If I attach a pull up to 5V, when I output HIGH (3.3V), what will happen?
Basic Ohm's law. The 5V will be connected to the 3.3V through the 4.7K resistor, so: I = V/R = (5-3.3)/4.7K = 0.36mA over the 4.7K res.

I asked my EE friend. He said the PUSH arm (the NPN above) will never be activated, i.e. no current from 5V to 3.3V, because Vbe is negative (I didn't remember clearly the equation he said :( )
In other word, the pull-push mode basically is identical to open-drain, expect that pull-push will be shorted, if you output high while the slave pull down the bus.
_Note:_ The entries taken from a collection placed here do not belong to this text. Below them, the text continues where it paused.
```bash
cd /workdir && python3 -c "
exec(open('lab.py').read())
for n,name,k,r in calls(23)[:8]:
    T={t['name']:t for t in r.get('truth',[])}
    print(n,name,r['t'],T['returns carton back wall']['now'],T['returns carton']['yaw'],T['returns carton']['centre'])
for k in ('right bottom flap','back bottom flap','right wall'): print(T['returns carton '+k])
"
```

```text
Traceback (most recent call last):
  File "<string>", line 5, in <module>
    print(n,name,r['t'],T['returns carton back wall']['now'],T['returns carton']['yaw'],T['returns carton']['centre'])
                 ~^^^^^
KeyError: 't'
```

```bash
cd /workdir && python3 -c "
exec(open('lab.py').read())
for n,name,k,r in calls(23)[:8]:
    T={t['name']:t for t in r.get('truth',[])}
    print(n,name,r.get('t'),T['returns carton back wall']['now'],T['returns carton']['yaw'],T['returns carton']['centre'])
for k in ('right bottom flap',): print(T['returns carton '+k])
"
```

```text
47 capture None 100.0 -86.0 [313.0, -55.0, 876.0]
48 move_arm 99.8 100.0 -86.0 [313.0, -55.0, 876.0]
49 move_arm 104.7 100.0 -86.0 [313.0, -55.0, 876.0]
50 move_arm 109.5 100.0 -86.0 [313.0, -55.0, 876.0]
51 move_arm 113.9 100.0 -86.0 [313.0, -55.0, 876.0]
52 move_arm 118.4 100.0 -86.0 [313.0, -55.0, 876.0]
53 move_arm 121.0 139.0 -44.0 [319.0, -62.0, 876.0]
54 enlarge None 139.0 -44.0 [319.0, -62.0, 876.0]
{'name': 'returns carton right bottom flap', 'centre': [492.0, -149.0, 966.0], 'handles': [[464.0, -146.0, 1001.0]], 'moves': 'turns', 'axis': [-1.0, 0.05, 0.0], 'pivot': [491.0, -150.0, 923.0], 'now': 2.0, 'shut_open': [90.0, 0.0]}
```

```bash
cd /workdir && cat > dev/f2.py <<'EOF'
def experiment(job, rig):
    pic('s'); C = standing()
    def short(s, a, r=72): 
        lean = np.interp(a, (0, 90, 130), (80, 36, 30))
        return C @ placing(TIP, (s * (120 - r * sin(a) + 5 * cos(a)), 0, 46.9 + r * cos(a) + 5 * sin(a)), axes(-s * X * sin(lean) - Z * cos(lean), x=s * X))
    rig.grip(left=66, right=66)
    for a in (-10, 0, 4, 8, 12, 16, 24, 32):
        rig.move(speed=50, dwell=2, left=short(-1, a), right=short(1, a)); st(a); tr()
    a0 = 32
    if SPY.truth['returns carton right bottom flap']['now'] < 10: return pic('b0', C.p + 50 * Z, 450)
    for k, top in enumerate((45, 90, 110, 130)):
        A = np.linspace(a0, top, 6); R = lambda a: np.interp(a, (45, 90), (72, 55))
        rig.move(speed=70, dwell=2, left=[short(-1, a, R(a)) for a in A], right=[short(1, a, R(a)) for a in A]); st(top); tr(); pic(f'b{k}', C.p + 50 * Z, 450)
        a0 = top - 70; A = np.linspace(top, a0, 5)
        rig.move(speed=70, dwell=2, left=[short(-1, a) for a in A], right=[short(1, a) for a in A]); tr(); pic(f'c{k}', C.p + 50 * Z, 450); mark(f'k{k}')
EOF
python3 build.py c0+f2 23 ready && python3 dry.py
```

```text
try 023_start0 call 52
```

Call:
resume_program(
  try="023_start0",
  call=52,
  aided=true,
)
For open-drain, this will never happen.

If you always set to input mode, I think the pin floats. So in that case, what happens to a parasite device? Won't it be powered by a floating pin? Wouldn't that cause trouble for the parasite device?
I suspect the logic of the original implementer was something like this:
For external power devices, switch pin to input to conserve power and for safety.
For parasite devices, leave pin powered.

No. Although some mcu can drive such a great current, I don't think it is a good idea to draw current from GPIO pin. Just like I2C there is a wire and logic on the bus. When you are using floating mode, if you output high, it is at high-z. The power for parasite device is from the pull up R.

What do other solutions do for this? I think I read somewhere that arduino also has 1-wire, how do
they handle parasite/non-parasite devices?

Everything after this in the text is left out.